Last week was reading week for my students. It was also my chance to do some preparation for upcoming courses. Today I met with one of my former theology professors to chat about a course on Revelation and Faith I'm delivering in the Winter semester. I must confess that I've wanted his job for years now. He is responsible for introducing me to the work of Jurgen Moltmann as well as helping me understand that it is the questions we ask that matter. As I'm beginning to lay out the course I wanted to benefit from his many years of experience teaching the course (he is retiring). This course has been a bit of an obsession the last week and I need to put it aside while I get back to weekly lesson prep. Hence my post is late.
But before I put it aside, I wanted to share some of what I've been reflecting on.
Finding faith in the Pentecostal church revelation was a tricky subject. Much of what we related to as being God's revelation was taken as an all or nothing proposition. This was very clear in the way we looked at receiving personal prophecies. We mostly believed that it was either completely on (usually the way we initially received it) or it was off the mark. So if someone gave me a word then it was mediated (interpreted) in the moment, often by them but sometimes by myself as well, and it was taken as gospel truth. That is until it was brought into question then usually the whole word was thrown out as being of the flesh, pizza, or sometimes even of the devil (thankfully not often). The problem with this schema is that it misses the role that we play in how revelation actually works.
I remember distinctly pacing in the school's atrium and thinking about how we play a role in mediating revelation. Meaning not so much that we can get it wrong (although we sometimes do) but that we limit the meaning because we are human and God is not. Theologians put it this way, every revealing of God is also a concealing, we always know in part this side of the veil. So we shouldn't expect to not have had a role in the interpretation (meaning making) that went on in our experience.
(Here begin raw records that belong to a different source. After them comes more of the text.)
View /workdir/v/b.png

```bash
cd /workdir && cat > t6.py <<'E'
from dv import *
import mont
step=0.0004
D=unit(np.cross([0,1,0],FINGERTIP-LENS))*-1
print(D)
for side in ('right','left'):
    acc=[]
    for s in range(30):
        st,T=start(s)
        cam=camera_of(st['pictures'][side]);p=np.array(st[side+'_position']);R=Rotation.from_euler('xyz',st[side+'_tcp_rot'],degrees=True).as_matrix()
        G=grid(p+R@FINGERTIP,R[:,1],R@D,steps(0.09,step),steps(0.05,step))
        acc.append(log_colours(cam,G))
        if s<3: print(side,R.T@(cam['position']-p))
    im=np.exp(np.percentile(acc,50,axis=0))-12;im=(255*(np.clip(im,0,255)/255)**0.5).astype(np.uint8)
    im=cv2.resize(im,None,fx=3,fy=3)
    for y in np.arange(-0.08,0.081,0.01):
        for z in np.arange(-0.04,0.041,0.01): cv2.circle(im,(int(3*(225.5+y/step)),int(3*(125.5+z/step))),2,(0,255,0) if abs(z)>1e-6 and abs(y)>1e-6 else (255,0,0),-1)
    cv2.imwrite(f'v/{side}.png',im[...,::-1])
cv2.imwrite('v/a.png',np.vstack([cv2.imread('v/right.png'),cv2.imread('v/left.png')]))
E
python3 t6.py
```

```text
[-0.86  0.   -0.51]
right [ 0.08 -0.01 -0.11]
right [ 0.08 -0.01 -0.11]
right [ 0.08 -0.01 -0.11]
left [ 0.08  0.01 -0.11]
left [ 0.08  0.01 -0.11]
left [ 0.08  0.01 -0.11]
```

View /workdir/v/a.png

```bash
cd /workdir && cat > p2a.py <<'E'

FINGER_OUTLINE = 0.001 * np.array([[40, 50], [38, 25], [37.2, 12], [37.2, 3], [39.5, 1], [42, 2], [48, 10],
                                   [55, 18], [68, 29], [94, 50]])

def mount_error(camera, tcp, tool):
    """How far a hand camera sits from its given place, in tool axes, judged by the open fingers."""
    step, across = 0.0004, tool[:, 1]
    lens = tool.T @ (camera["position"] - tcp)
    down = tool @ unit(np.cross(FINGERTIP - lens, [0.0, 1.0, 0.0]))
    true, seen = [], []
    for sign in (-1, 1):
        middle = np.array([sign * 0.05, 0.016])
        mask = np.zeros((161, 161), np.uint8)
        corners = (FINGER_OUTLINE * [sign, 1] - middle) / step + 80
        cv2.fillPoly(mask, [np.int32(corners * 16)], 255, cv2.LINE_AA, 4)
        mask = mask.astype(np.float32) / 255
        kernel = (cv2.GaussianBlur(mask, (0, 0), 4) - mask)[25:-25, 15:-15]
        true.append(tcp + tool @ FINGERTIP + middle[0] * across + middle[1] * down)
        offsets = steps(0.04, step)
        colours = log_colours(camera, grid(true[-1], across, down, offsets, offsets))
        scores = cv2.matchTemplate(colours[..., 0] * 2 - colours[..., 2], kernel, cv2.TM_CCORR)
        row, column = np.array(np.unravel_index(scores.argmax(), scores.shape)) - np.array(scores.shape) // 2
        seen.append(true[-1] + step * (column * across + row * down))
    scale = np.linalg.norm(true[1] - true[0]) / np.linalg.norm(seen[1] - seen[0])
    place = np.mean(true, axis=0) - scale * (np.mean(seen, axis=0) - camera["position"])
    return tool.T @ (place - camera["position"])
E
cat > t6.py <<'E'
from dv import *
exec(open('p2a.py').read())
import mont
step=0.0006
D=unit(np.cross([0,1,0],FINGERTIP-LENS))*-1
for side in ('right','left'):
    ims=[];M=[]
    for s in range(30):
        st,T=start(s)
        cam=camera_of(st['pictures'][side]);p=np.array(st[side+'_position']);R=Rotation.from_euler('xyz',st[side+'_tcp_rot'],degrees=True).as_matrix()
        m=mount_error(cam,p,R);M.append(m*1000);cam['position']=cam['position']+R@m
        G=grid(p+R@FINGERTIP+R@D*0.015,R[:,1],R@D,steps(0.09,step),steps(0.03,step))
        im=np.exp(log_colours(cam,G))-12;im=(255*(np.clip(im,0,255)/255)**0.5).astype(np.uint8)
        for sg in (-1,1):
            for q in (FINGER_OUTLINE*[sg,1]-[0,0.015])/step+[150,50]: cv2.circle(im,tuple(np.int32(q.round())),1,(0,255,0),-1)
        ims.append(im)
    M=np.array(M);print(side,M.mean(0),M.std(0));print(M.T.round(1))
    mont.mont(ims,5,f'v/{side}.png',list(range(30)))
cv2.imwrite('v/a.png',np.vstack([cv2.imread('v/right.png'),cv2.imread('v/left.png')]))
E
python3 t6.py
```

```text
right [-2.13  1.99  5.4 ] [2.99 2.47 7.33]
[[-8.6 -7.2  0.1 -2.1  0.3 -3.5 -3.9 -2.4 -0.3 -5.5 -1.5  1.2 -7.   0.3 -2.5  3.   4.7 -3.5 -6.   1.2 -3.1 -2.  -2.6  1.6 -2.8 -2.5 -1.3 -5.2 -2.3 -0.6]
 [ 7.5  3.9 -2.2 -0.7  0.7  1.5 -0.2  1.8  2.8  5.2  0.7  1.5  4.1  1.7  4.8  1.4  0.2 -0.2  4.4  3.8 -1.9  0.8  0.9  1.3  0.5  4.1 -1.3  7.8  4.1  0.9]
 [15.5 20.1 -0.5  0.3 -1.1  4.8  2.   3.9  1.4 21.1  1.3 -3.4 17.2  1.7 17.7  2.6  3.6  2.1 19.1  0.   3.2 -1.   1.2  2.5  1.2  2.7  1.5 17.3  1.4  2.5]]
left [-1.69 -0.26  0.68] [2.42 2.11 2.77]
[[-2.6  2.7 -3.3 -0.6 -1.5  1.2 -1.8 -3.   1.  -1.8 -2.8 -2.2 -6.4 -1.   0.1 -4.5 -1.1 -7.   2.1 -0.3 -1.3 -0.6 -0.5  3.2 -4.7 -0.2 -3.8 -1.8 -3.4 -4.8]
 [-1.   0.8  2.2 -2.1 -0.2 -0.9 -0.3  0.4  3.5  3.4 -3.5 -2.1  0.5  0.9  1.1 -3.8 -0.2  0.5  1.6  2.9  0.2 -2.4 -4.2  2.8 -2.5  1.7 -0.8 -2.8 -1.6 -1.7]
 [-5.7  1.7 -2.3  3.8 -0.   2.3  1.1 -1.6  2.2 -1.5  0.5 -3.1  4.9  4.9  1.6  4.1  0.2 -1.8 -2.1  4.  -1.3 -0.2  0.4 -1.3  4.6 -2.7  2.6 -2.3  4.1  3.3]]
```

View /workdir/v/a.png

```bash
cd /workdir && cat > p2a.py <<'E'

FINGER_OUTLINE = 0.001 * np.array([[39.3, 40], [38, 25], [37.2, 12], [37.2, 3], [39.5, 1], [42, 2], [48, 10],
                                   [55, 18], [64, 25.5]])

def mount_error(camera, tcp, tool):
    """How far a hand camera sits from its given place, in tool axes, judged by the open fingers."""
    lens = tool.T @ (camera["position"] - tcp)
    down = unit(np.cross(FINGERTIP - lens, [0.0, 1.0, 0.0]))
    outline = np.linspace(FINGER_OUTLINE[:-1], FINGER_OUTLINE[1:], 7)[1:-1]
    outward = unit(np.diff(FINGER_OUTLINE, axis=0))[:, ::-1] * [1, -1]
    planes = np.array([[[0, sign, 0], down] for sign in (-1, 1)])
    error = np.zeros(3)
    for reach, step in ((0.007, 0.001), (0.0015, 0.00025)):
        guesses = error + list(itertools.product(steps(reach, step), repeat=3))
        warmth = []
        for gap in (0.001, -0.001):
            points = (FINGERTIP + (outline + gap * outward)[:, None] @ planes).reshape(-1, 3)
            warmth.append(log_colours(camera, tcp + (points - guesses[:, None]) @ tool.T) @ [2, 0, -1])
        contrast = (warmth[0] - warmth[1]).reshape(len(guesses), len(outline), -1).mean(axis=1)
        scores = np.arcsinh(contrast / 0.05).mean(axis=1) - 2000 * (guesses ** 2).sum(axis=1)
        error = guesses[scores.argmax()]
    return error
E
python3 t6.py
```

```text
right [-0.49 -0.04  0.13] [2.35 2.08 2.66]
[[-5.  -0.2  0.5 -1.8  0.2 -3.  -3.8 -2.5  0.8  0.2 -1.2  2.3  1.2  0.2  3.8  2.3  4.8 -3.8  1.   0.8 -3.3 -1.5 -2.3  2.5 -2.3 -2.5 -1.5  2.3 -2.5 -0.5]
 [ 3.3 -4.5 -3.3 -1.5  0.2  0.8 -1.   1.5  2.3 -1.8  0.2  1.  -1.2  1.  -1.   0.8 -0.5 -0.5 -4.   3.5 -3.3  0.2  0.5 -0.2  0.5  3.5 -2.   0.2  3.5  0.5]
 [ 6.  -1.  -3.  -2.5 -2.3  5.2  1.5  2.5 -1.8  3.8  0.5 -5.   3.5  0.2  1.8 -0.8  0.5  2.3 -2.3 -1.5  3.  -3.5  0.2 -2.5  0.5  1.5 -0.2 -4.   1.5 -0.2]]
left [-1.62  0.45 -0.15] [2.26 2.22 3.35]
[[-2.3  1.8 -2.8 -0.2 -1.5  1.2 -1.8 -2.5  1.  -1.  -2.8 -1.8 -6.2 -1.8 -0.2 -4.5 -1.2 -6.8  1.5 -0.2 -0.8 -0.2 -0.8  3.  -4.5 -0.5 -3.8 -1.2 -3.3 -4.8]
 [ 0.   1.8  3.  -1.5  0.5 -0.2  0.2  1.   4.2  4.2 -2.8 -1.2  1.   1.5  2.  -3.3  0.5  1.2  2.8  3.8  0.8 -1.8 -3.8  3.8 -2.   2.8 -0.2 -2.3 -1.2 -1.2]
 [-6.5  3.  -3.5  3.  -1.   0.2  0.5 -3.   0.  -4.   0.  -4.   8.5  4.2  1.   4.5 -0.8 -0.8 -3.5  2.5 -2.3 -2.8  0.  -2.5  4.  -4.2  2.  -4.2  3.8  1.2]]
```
This does not mean it wasn't God. And even better, it means that God is not done with the revelation given in that moment.
I remember pacing in that atrium thinking about the words that had been spoken over my life. Words that came up over and over again. And what started to happen was that the meaning of those words began to increase. They became even more meaningful. They also began to wrap around the journey that I'd been on and give me a glimpse of what God had been doing all along. It is not lost on me that several years later, in that same auditorium, I had an elder of a church meeting in my school prophecy many of the same words over me yet again - cool story, I'll share it some time.
So I want to encourage you. Revelation is God's self-communication to us. We should expect that it will keep speaking and not limit the meaning to the interpretations of the moment. We should also expect that as we mature our understandings of God's revelation will mature. That we can expect the prophetic word of God to become more sure.
Remember the words God has spoken over you. Ask the Spirit to continue to reveal more of Jesus through those words. Be encouraged - God always has more in store for us.